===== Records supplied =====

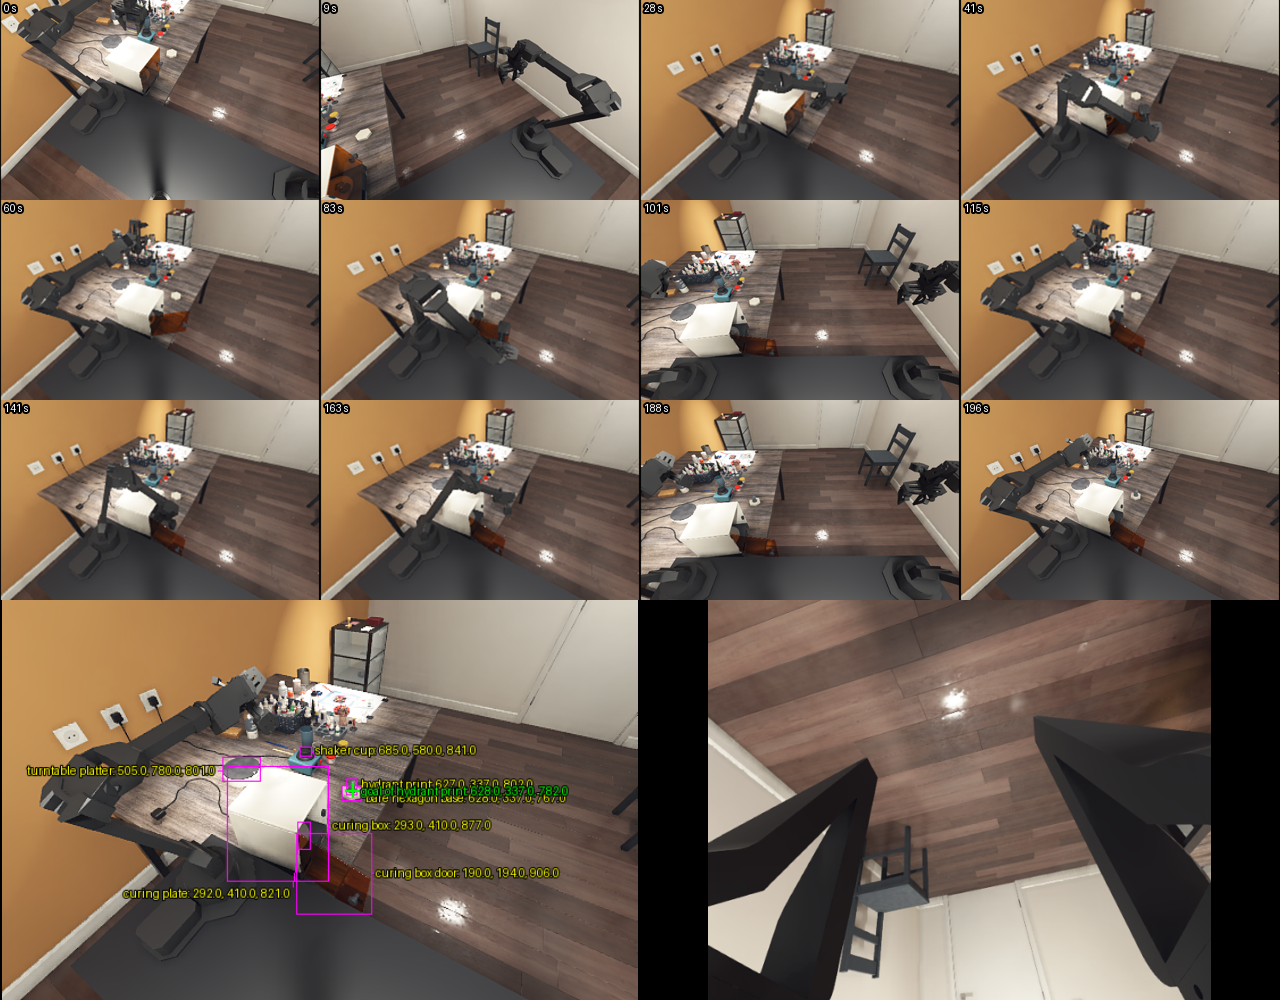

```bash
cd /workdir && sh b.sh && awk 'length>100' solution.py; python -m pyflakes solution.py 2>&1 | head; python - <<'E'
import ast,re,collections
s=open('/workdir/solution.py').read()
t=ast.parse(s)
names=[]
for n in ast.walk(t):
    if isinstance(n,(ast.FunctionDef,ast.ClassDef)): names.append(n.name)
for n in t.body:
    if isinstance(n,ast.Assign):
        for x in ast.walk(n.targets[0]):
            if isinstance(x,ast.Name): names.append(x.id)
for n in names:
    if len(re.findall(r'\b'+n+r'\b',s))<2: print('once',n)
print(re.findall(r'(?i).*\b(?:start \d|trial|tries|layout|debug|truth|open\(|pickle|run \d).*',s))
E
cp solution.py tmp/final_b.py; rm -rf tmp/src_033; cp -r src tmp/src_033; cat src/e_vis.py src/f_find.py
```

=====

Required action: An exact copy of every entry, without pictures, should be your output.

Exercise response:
```bash
cd /workdir && sh b.sh && awk 'length>100' solution.py; python -m pyflakes solution.py 2>&1 | head; python - <<'E'
import ast,re,collections
s=open('/workdir/solution.py').read()
t=ast.parse(s)
names=[]
for n in ast.walk(t):
    if isinstance(n,(ast.FunctionDef,ast.ClassDef)): names.append(n.name)
for n in t.body:
    if isinstance(n,ast.Assign):
        for x in ast.walk(n.targets[0]):
            if isinstance(x,ast.Name): names.append(x.id)
for n in names:
    if len(re.findall(r'\b'+n+r'\b',s))<2: print('once',n)
print(re.findall(r'(?i).*\b(?:start \d|trial|tries|layout|debug|truth|open\(|pickle|run \d).*',s))
E
cp solution.py tmp/final_b.py; rm -rf tmp/src_033; cp -r src tmp/src_033; cat src/e_vis.py src/f_find.py
```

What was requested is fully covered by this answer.